His head was swimming, but he just managed to flex the muscles that Ferrantino had given such praise to, tightening around him. Ferrantino gasped, cursing quietly, and Caedmon grinned to himself that he’d made him lose grip on his pretty words for once.

Ferrantino’s seed dripped between his thighs as Ferrantino pulled back and spread out next to him on the bed. He gently tapped Caedmon’s arm, telling him he was allowed to lie on his side. They were silent for a long moment, content to be in each other’s presence, looking at each other.

“The four bandits... try not to do that too often,” Ferrantino said. “You’re strong, but you’re not invincible.”

“Don’t worry. You’re the one calling me a hero in the songs, but I don’t intend to do more than a soldier has to do.”

“And yet, you keep ending up in situations that any half-decent bard would be forced to make songs about. Sometimes, I wonder if people aren’t goading you into them.”

When Caedmon had brought Ferrantino to court, people had generally assumed he was there for a bit of entertainment in bed and in the great hall at feasts, when he wielded his instruments and clear voice. Caedmon marrying and producing heirs himself would have complicated the royal line further, so everybody was eager to accept Ferrantino. When he watched the future queen for Caedmon, besides, they figured he was just an idle playmate to her, and should he get in a way of some courtier’s early attempts to get in the child’s head, it was thought to be because he was blithe and unassuming, like a sheep wandering in the way of a noble coach and inadvertently blocking its path. Caedmon, meanwhile, knew that Ferrantino’s influence was the best chance little queen Grecia had to get some sense and smarts into her, as Ferrantino was already his own best advisor, too, after all.
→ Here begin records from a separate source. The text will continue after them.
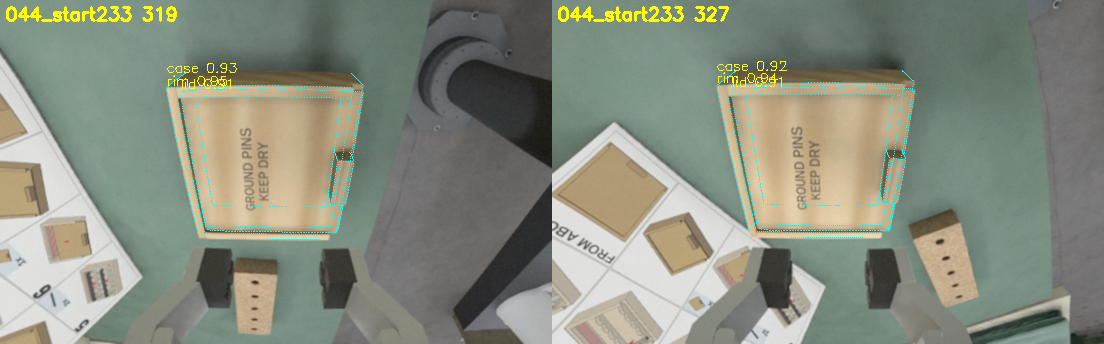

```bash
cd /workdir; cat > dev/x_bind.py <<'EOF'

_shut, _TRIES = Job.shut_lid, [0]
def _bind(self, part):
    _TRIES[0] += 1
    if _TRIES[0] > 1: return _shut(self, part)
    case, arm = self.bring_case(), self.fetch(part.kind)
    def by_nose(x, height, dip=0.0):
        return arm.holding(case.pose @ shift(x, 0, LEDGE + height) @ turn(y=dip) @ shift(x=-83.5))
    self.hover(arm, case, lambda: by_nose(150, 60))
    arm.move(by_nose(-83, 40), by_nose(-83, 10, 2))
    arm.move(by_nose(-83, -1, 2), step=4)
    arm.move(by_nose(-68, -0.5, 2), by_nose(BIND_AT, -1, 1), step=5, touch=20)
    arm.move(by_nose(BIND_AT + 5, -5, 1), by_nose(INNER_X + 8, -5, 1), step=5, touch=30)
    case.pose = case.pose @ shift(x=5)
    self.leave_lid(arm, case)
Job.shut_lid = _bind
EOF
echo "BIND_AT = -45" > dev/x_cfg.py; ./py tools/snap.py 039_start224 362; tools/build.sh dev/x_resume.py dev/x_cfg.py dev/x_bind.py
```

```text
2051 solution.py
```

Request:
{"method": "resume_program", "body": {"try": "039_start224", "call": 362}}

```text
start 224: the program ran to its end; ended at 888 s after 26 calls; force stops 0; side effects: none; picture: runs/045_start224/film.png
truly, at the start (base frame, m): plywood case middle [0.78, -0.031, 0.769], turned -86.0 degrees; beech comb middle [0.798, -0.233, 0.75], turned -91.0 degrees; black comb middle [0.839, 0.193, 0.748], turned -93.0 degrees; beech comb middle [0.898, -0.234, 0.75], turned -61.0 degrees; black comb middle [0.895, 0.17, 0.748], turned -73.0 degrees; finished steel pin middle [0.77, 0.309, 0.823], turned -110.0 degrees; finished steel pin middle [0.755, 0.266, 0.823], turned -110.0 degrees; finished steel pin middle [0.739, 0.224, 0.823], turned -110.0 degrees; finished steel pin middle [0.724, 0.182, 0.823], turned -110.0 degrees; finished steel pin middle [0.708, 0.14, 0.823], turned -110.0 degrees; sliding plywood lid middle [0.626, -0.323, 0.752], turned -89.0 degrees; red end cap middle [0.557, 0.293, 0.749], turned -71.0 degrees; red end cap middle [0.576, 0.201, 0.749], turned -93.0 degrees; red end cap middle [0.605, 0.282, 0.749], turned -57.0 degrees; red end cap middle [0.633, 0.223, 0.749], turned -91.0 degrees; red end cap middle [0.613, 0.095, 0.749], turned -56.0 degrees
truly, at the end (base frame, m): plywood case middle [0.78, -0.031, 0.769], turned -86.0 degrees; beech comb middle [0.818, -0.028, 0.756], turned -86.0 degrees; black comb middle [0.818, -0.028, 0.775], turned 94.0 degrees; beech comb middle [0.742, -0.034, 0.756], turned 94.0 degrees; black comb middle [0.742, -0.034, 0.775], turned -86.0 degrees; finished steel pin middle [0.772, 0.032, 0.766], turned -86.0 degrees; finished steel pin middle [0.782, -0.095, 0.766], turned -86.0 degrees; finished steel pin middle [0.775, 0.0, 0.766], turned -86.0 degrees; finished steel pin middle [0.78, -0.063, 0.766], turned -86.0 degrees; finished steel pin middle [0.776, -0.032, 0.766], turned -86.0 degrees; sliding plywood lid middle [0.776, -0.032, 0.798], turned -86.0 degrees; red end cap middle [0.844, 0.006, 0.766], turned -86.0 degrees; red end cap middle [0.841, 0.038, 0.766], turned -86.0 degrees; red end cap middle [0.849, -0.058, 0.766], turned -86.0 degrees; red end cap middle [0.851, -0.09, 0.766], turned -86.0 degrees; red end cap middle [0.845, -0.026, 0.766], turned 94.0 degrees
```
Neither of them had any intention of changing the impression Ferrantino made on the court, though. It was by far the best way to keep him safe.

“Well, those bandits were real, but you’re right to be concerned. Don’t worry, though, if anything seems like too good an opportunity for heroics to me, I will run it past you. You know I’m not so hot-headed that I storm after everything like some young buck.”

“True,” Ferrantino said with a playful smile. “You have always been that way. I remember all those people you used to disappoint by not being goaded into tavern fights…”

Caedmon grinned. “I think if they could, some of these courtiers would like to simply sock me in the jaw, too, but they have to be clever about it here.”

Ferrantino laughed and curled into his side, placing his head on Caedmon’s shoulder. Now they looked the way people probably imagined them watching from the outside, if it were not for the seed between Caedmon’s legs and the possessive arm Ferrantino had thrown over his chest.

Caedmon could never promise Ferrantino the one thing he wanted to say, that he would not die; he was not so foolhardy to make that bet with fate, and Ferrantino was not stupid enough to think anyone could be certain of such a promise. However, other than death, there really wasn’t anything that could stop Caedmon from always coming back to Ferrantino.